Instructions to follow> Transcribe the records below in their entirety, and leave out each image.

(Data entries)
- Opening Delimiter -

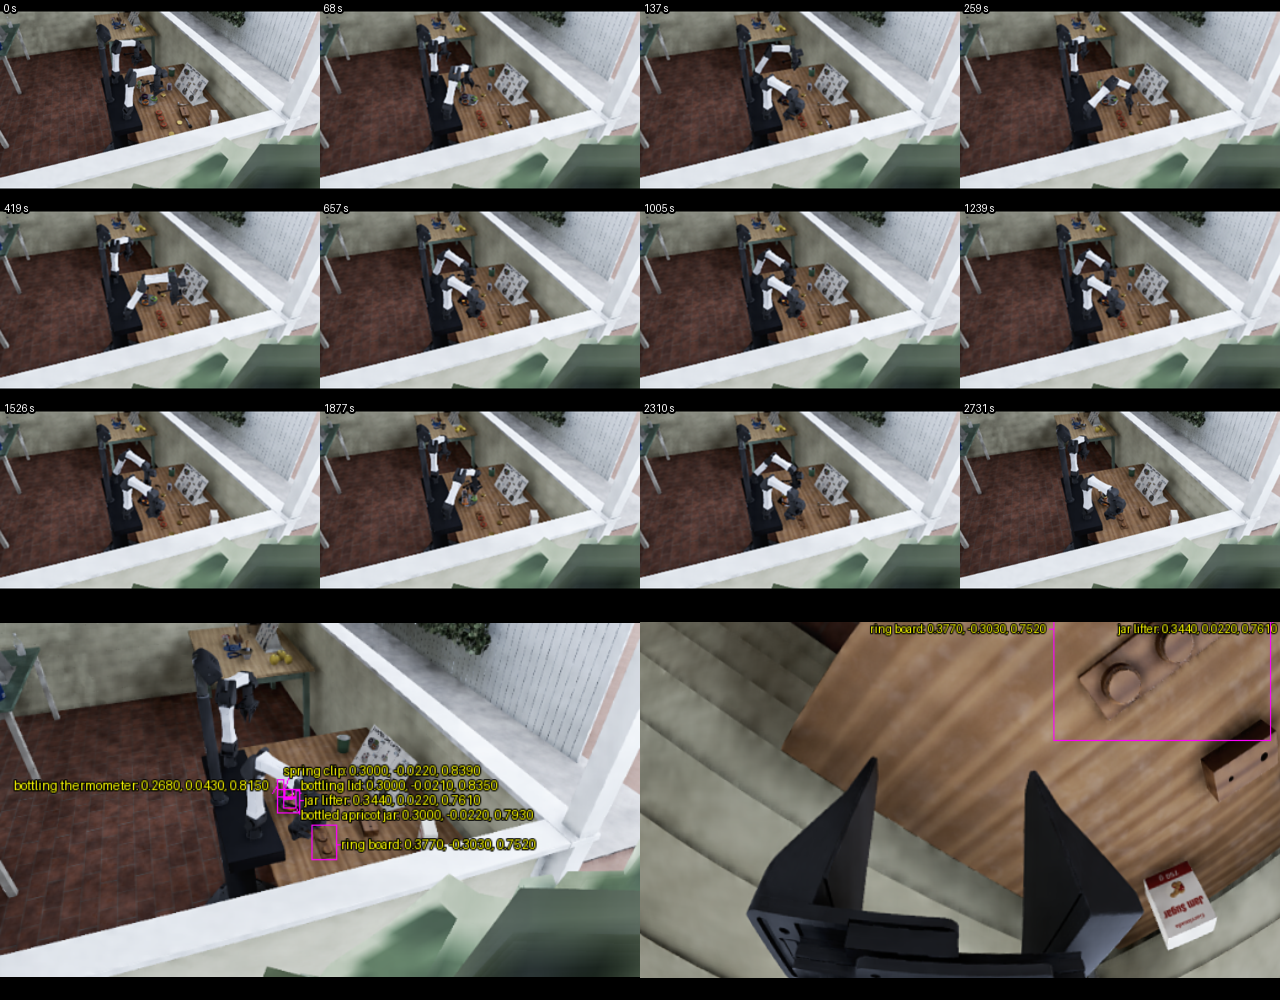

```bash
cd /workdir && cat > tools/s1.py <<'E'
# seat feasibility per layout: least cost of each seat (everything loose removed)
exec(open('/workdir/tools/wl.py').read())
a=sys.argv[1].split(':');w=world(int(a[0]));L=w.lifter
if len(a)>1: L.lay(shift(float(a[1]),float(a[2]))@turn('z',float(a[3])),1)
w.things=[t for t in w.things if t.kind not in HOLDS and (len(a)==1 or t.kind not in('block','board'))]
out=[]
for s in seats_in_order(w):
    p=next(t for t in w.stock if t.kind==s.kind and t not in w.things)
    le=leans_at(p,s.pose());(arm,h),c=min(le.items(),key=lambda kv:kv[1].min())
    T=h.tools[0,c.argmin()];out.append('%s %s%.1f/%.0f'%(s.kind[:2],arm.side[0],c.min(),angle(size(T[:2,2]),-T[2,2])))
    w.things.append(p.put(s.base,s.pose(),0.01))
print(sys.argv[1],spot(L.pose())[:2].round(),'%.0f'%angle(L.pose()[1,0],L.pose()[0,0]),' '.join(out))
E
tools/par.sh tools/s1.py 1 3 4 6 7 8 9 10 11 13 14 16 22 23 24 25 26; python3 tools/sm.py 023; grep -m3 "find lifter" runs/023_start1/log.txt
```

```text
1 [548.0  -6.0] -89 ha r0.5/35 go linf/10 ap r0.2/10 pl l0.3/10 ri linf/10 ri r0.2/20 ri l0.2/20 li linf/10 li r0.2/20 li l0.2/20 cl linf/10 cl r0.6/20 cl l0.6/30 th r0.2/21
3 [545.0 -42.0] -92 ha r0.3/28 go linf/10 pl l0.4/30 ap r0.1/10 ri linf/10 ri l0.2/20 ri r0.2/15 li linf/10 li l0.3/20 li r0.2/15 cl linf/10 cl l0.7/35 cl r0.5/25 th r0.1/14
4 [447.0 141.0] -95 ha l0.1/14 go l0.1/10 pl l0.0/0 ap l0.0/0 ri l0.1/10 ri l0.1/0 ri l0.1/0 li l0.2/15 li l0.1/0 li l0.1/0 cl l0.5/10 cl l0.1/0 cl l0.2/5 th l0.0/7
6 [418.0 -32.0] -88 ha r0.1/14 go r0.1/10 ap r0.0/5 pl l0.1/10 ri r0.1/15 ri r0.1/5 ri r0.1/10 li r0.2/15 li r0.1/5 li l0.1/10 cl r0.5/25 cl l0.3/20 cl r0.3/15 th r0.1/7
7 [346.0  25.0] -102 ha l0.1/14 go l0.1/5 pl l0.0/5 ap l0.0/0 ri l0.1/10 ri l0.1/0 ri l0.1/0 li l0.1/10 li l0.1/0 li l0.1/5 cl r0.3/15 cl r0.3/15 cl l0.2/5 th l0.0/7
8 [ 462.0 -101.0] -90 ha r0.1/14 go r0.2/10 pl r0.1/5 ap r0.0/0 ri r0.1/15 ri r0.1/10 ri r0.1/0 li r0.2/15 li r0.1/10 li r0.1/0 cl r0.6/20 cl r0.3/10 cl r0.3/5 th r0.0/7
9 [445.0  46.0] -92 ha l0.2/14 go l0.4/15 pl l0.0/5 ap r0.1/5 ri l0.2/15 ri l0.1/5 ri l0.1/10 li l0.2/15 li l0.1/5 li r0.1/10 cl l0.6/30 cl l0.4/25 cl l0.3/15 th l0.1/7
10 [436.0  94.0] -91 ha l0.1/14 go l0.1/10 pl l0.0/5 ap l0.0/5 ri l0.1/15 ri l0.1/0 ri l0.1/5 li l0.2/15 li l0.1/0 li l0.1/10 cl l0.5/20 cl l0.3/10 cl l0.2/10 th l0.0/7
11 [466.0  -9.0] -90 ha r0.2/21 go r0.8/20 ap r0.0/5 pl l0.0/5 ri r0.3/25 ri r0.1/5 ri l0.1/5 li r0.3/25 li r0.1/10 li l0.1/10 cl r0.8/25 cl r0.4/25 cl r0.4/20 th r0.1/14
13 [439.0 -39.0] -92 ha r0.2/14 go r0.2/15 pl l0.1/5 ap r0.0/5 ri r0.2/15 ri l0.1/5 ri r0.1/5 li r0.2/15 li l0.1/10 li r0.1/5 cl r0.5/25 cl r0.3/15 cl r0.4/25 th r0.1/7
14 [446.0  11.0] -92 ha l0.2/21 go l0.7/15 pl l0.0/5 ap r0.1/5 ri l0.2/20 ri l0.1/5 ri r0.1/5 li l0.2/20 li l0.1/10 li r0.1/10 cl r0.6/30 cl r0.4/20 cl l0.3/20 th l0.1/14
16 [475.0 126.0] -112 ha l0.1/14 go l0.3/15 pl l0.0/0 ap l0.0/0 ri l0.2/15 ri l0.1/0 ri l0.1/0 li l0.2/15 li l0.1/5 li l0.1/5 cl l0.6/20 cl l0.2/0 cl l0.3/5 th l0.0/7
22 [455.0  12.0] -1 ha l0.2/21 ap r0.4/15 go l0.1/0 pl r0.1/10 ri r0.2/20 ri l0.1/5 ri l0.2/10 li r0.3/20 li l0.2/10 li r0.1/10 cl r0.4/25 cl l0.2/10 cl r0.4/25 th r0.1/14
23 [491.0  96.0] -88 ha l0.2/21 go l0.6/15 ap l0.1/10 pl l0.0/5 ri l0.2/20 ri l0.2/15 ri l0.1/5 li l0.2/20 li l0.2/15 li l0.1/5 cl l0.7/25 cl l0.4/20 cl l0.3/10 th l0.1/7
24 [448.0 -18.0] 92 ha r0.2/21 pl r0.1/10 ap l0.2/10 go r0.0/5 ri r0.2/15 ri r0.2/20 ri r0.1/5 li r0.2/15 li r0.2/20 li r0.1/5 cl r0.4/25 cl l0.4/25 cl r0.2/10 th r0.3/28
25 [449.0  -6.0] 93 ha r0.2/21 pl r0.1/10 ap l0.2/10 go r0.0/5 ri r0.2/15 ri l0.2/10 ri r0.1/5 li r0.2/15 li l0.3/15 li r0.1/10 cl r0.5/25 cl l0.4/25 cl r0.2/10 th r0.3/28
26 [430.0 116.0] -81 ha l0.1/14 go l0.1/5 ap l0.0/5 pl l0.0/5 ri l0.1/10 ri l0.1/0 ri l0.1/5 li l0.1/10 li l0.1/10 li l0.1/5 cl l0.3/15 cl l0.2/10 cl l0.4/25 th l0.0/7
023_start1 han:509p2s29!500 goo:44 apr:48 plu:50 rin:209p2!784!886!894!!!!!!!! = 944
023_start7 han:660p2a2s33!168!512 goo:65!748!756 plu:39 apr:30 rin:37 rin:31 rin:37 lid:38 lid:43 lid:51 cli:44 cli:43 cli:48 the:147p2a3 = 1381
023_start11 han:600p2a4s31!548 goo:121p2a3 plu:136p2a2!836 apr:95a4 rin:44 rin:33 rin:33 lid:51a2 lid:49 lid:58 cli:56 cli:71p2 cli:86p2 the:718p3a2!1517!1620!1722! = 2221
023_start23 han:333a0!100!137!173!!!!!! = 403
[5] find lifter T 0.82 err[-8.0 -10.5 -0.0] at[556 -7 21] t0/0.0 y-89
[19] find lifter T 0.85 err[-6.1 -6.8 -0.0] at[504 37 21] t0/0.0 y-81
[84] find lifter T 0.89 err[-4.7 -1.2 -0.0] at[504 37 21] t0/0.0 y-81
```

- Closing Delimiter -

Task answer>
```bash
cd /workdir && cat > tools/s1.py <<'E'
# seat feasibility per layout: least cost of each seat (everything loose removed)
exec(open('/workdir/tools/wl.py').read())
a=sys.argv[1].split(':');w=world(int(a[0]));L=w.lifter
if len(a)>1: L.lay(shift(float(a[1]),float(a[2]))@turn('z',float(a[3])),1)
w.things=[t for t in w.things if t.kind not in HOLDS and (len(a)==1 or t.kind not in('block','board'))]
out=[]
for s in seats_in_order(w):
    p=next(t for t in w.stock if t.kind==s.kind and t not in w.things)
    le=leans_at(p,s.pose());(arm,h),c=min(le.items(),key=lambda kv:kv[1].min())
    T=h.tools[0,c.argmin()];out.append('%s %s%.1f/%.0f'%(s.kind[:2],arm.side[0],c.min(),angle(size(T[:2,2]),-T[2,2])))
    w.things.append(p.put(s.base,s.pose(),0.01))
print(sys.argv[1],spot(L.pose())[:2].round(),'%.0f'%angle(L.pose()[1,0],L.pose()[0,0]),' '.join(out))
E
tools/par.sh tools/s1.py 1 3 4 6 7 8 9 10 11 13 14 16 22 23 24 25 26; python3 tools/sm.py 023; grep -m3 "find lifter" runs/023_start1/log.txt
```

```text
1 [548.0  -6.0] -89 ha r0.5/35 go linf/10 ap r0.2/10 pl l0.3/10 ri linf/10 ri r0.2/20 ri l0.2/20 li linf/10 li r0.2/20 li l0.2/20 cl linf/10 cl r0.6/20 cl l0.6/30 th r0.2/21
3 [545.0 -42.0] -92 ha r0.3/28 go linf/10 pl l0.4/30 ap r0.1/10 ri linf/10 ri l0.2/20 ri r0.2/15 li linf/10 li l0.3/20 li r0.2/15 cl linf/10 cl l0.7/35 cl r0.5/25 th r0.1/14
4 [447.0 141.0] -95 ha l0.1/14 go l0.1/10 pl l0.0/0 ap l0.0/0 ri l0.1/10 ri l0.1/0 ri l0.1/0 li l0.2/15 li l0.1/0 li l0.1/0 cl l0.5/10 cl l0.1/0 cl l0.2/5 th l0.0/7
6 [418.0 -32.0] -88 ha r0.1/14 go r0.1/10 ap r0.0/5 pl l0.1/10 ri r0.1/15 ri r0.1/5 ri r0.1/10 li r0.2/15 li r0.1/5 li l0.1/10 cl r0.5/25 cl l0.3/20 cl r0.3/15 th r0.1/7
7 [346.0  25.0] -102 ha l0.1/14 go l0.1/5 pl l0.0/5 ap l0.0/0 ri l0.1/10 ri l0.1/0 ri l0.1/0 li l0.1/10 li l0.1/0 li l0.1/5 cl r0.3/15 cl r0.3/15 cl l0.2/5 th l0.0/7
8 [ 462.0 -101.0] -90 ha r0.1/14 go r0.2/10 pl r0.1/5 ap r0.0/0 ri r0.1/15 ri r0.1/10 ri r0.1/0 li r0.2/15 li r0.1/10 li r0.1/0 cl r0.6/20 cl r0.3/10 cl r0.3/5 th r0.0/7
9 [445.0  46.0] -92 ha l0.2/14 go l0.4/15 pl l0.0/5 ap r0.1/5 ri l0.2/15 ri l0.1/5 ri l0.1/10 li l0.2/15 li l0.1/5 li r0.1/10 cl l0.6/30 cl l0.4/25 cl l0.3/15 th l0.1/7
10 [436.0  94.0] -91 ha l0.1/14 go l0.1/10 pl l0.0/5 ap l0.0/5 ri l0.1/15 ri l0.1/0 ri l0.1/5 li l0.2/15 li l0.1/0 li l0.1/10 cl l0.5/20 cl l0.3/10 cl l0.2/10 th l0.0/7
11 [466.0  -9.0] -90 ha r0.2/21 go r0.8/20 ap r0.0/5 pl l0.0/5 ri r0.3/25 ri r0.1/5 ri l0.1/5 li r0.3/25 li r0.1/10 li l0.1/10 cl r0.8/25 cl r0.4/25 cl r0.4/20 th r0.1/14
13 [439.0 -39.0] -92 ha r0.2/14 go r0.2/15 pl l0.1/5 ap r0.0/5 ri r0.2/15 ri l0.1/5 ri r0.1/5 li r0.2/15 li l0.1/10 li r0.1/5 cl r0.5/25 cl r0.3/15 cl r0.4/25 th r0.1/7
14 [446.0  11.0] -92 ha l0.2/21 go l0.7/15 pl l0.0/5 ap r0.1/5 ri l0.2/20 ri l0.1/5 ri r0.1/5 li l0.2/20 li l0.1/10 li r0.1/10 cl r0.6/30 cl r0.4/20 cl l0.3/20 th l0.1/14
16 [475.0 126.0] -112 ha l0.1/14 go l0.3/15 pl l0.0/0 ap l0.0/0 ri l0.2/15 ri l0.1/0 ri l0.1/0 li l0.2/15 li l0.1/5 li l0.1/5 cl l0.6/20 cl l0.2/0 cl l0.3/5 th l0.0/7
22 [455.0  12.0] -1 ha l0.2/21 ap r0.4/15 go l0.1/0 pl r0.1/10 ri r0.2/20 ri l0.1/5 ri l0.2/10 li r0.3/20 li l0.2/10 li r0.1/10 cl r0.4/25 cl l0.2/10 cl r0.4/25 th r0.1/14
23 [491.0  96.0] -88 ha l0.2/21 go l0.6/15 ap l0.1/10 pl l0.0/5 ri l0.2/20 ri l0.2/15 ri l0.1/5 li l0.2/20 li l0.2/15 li l0.1/5 cl l0.7/25 cl l0.4/20 cl l0.3/10 th l0.1/7
24 [448.0 -18.0] 92 ha r0.2/21 pl r0.1/10 ap l0.2/10 go r0.0/5 ri r0.2/15 ri r0.2/20 ri r0.1/5 li r0.2/15 li r0.2/20 li r0.1/5 cl r0.4/25 cl l0.4/25 cl r0.2/10 th r0.3/28
25 [449.0  -6.0] 93 ha r0.2/21 pl r0.1/10 ap l0.2/10 go r0.0/5 ri r0.2/15 ri l0.2/10 ri r0.1/5 li r0.2/15 li l0.3/15 li r0.1/10 cl r0.5/25 cl l0.4/25 cl r0.2/10 th r0.3/28
26 [430.0 116.0] -81 ha l0.1/14 go l0.1/5 ap l0.0/5 pl l0.0/5 ri l0.1/10 ri l0.1/0 ri l0.1/5 li l0.1/10 li l0.1/10 li l0.1/5 cl l0.3/15 cl l0.2/10 cl l0.4/25 th l0.0/7
023_start1 han:509p2s29!500 goo:44 apr:48 plu:50 rin:209p2!784!886!894!!!!!!!! = 944
023_start7 han:660p2a2s33!168!512 goo:65!748!756 plu:39 apr:30 rin:37 rin:31 rin:37 lid:38 lid:43 lid:51 cli:44 cli:43 cli:48 the:147p2a3 = 1381
023_start11 han:600p2a4s31!548 goo:121p2a3 plu:136p2a2!836 apr:95a4 rin:44 rin:33 rin:33 lid:51a2 lid:49 lid:58 cli:56 cli:71p2 cli:86p2 the:718p3a2!1517!1620!1722! = 2221
023_start23 han:333a0!100!137!173!!!!!! = 403
[5] find lifter T 0.82 err[-8.0 -10.5 -0.0] at[556 -7 21] t0/0.0 y-89
[19] find lifter T 0.85 err[-6.1 -6.8 -0.0] at[504 37 21] t0/0.0 y-81
[84] find lifter T 0.89 err[-4.7 -1.2 -0.0] at[504 37 21] t0/0.0 y-81
```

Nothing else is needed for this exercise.